- Interactive map of the Boca Raton area

General information
- Type: Condominiums
- Location: West Serene Avenue, Enterprise, Nevada, United States
- Coordinates: 36°01′12″N 115°10′29″W﻿ / ﻿36.020115°N 115.174857°W
- Groundbreaking: November 17, 2004
- Opened: Mid-2007

Technical details
- Floor count: 7

Design and construction
- Architecture firm: Pierce Goodwin Alexander and Linville
- Developer: Palm Beach Resort Condominiums LLC
- Engineer: Wright Engineering
- Main contractor: Martin Harris Construction

Other information
- Number of units: 378

= Boca Raton (condominiums) =

Boca Raton is a mid-rise condominium property in Enterprise, Nevada, south of the Las Vegas Strip. The property consists of two seven-story buildings with a total of 378 units. Construction began in 2004, and the property opened in mid-2007. A second phase, consisting of two additional buildings, was canceled due to poor sales in the original buildings, a result of the Great Recession.

==History==
===Construction===
In January 2004, Las Vegas-based Palm Beach Resort Condominiums LLC purchased 15 acre of land at the southwest corner of South Las Vegas Boulevard and Serene Avenue, at a cost of $12.8 million. Unlike other condominium projects in the Las Vegas area, Palm Beach Resort received county approval for Boca Raton, had the project designed, and began construction before taking reservations.

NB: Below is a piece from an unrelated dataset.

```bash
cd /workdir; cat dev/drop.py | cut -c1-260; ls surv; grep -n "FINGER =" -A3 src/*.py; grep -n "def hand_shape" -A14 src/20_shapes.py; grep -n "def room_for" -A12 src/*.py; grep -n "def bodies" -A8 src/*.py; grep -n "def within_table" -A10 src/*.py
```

Stewart Simpson, the senior vice president of development for the project, said at the start of construction, "Most of these projects, they have a concept, they option for a piece of land and go out and start explaining it. Instead of saying we have this dream and hope we can make it happen, we had a dream and we didn't tell anyone about it and did our homework." The project was designed by Pierce Goodwin Alexander and Linville (PGAL).

Groundbreaking for the first phase began on November 17, 2004, with completion expected for February 2006. Boca Raton was planned to ultimately consist of four seven-story towers, with a total of 756 units. Prices were expected to start at $200,000. The project was also planned to include a two-story underground parking garage. Las Vegas-based Wright Engineers was the structural project engineer, while UPA Resort Construction Group was the general contractor. JPMorgan Chase provided a $134 million construction loan for the project.

Martin Harris Construction became the general contractor in 2005, and Boca Raton's opening was delayed several times because of construction. By December 2005, the mid-rise project had sold 270 units in its first two buildings, which contained a total of 378 units. The February 2006 opening had been delayed by that point. Following the completion of the underground parking garage, upward construction was underway as of January 2006, with the first 172 units scheduled to open in December 2006. By May 2006, basketball player Paul Pierce had purchased a unit in the project.

Both buildings had been topped out by August 2006. The buildings used 16,000 cubic yards of concrete and 2,000 tons of steel, with 250,000 hours spent working on them up to that point. Completion of the first phase was scheduled for January 2007, and would include a 10000 sqft clubhouse. Construction was nearing completion in late May 2007, and residents were expected to move in by June. The second phase was to be finished by late 2009.

===Opening and sales===
Approximately 70 people moved in during July 2007, and the 378-unit first phase was entirely finished in October. It was announced that construction for the second phase was 12 to 18 months away. Approximately 160 units were sold in 2007, but sales decreased the following year due to the Great Recession. Unit purchases stopped entirely in 2009, and the other two buildings were canceled before the start of construction, due to the poor economy. JPMorgan Chase sued Boca Raton's developer in 2010, alleging default of the construction loan. In 2011, an investment group purchased Boca Raton.

In December 2017, the group listed the remaining 210 unsold units for sale in a bulk offer. Joseph Daneshgar, a southern California investor and the founder of 3D Investments, purchased the units in August 2018, at a cost of $44 million.